A seleção iraniana de futebol está em uma situação crítica que pode levar ao seu afastamento da Copa do Mundo de 2026, marcada para ocorrer entre junho e julho, com sedes no Canadá, Estados Unidos e México. O ministro dos Esportes do Irã, Ahmad Doyanmali, afirmou que “não há condições” para o país participar do torneio, em meio a tensões geopolíticas e ataques realizados por Estados Unidos e Israel. A decisão de não competir pode resultar em severas punições por parte da FIFA, a entidade responsável pela organização do evento.
Possíveis punições da FIFA
Caso a seleção iraniana decida não participar do Mundial, a FIFA poderá considerar essa ação como uma retirada da competição. Isso desencadearia uma série de sanções administrativas e disciplinares contra a seleção e a Federação de Futebol do Irã. O advogado Cristiano Caús, especialista em direito esportivo, explicou que a FIFA pode aplicar multas, exigir a devolução de valores já recebidos e até mesmo excluir a federação de futuras competições. O regulamento da FIFA prevê que uma seleção que se retire até 30 dias antes do torneio está sujeita a uma multa mínima de 250 mil francos suíços (aproximadamente R$ 1,6 milhão), valor que aumenta para 500 mil francos suíços (cerca de R$ 3,2 milhões) caso a desistência ocorra em um prazo menor.
Regras de reembolso e força maior
Além das multas, a seleção que desistir deve reembolsar valores recebidos da FIFA para a preparação do time e outras verbas relacionadas ao torneio. Entretanto, existe uma cláusula no regulamento que permite a possibilidade de a seleção se livrar de sanções em situações de força maior, reconhecidas pela FIFA. Isso significa que, se a entidade considerar a guerra e os conflitos que envolvem o Irã como fatores relevantes, pode haver um tratamento diferenciado para a seleção iraniana.

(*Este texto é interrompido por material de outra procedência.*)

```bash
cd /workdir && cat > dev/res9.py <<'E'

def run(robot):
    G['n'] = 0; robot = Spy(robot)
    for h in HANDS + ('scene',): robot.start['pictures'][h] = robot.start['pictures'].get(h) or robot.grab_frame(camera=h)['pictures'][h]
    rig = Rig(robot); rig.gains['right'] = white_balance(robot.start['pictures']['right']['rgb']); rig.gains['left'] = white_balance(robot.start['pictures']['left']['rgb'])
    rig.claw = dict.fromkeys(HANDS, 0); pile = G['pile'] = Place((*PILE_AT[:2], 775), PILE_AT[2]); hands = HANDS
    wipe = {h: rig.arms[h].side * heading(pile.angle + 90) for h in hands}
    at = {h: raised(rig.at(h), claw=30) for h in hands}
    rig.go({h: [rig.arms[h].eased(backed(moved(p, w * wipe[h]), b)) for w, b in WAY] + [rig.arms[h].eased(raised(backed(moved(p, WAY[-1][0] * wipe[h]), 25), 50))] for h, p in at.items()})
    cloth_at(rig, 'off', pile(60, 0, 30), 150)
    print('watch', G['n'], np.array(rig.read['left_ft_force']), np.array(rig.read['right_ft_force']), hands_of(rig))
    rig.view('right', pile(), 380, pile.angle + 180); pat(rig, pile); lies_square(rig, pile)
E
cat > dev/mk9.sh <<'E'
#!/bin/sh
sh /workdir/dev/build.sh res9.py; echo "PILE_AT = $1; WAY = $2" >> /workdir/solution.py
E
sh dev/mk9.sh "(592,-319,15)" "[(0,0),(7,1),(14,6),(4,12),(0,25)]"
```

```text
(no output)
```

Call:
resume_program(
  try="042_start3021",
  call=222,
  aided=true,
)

Possíveis substituições e implicações
O regulamento da Copa do Mundo de 2026 não especifica claramente os critérios de substituição de uma seleção que se retira. Caso o Irã desista, a FIFA tem a prerrogativa de decidir se manterá o grupo G com apenas três seleções ou convidará outra nação para ocupar a vaga deixada. A seleção iraquiana, que está em processo de repescagem mundial, é uma das opções, enquanto os Emirados Árabes Unidos também podem ser considerados, dependendo do desempenho nas Eliminatórias.
Cenário político e reações
Além das implicações esportivas, o clima político em torno do Irã tem gerado reações diversas. O ex-presidente dos Estados Unidos, Donald Trump, comentou a situação afirmando que não se importava com a participação do Irã no torneio, enquanto a FIFA, através de seu presidente Gianni Infantino, destacou que a seleção iraniana estava bem-vinda para competir. Esse contraste nas declarações evidencia a complexidade do cenário, onde o esporte e a política se entrelaçam.
Próximos jogos e desafios
Se a seleção iraniana decidir seguir em frente, tem jogos programados contra a Nova Zelândia e Bélgica em Inglewood, na Califórnia, em 15 e 21 de junho, e contra o Egito em Seattle, Washington, no dia 26 de junho. A situação atual, marcada pela instabilidade política e militar, pode impactar diretamente a preparação e a participação da equipe no mundial, que seria a sua quarta Copa consecutiva. A decisão final ainda não foi anunciada, mas as consequências de uma possível retirada são significativas.
A situação do Irã na Copa do Mundo de 2026 exemplifica o impacto que questões políticas podem ter no esporte. As sanções potenciais, somadas à complexidade das relações internacionais, colocam a seleção em um dilema que afeta não apenas os atletas, mas todo o contexto esportivo e social do país. A FIFA, por sua vez, terá que lidar com um caso inédito que poderá moldar precedentes futuros em situações similares.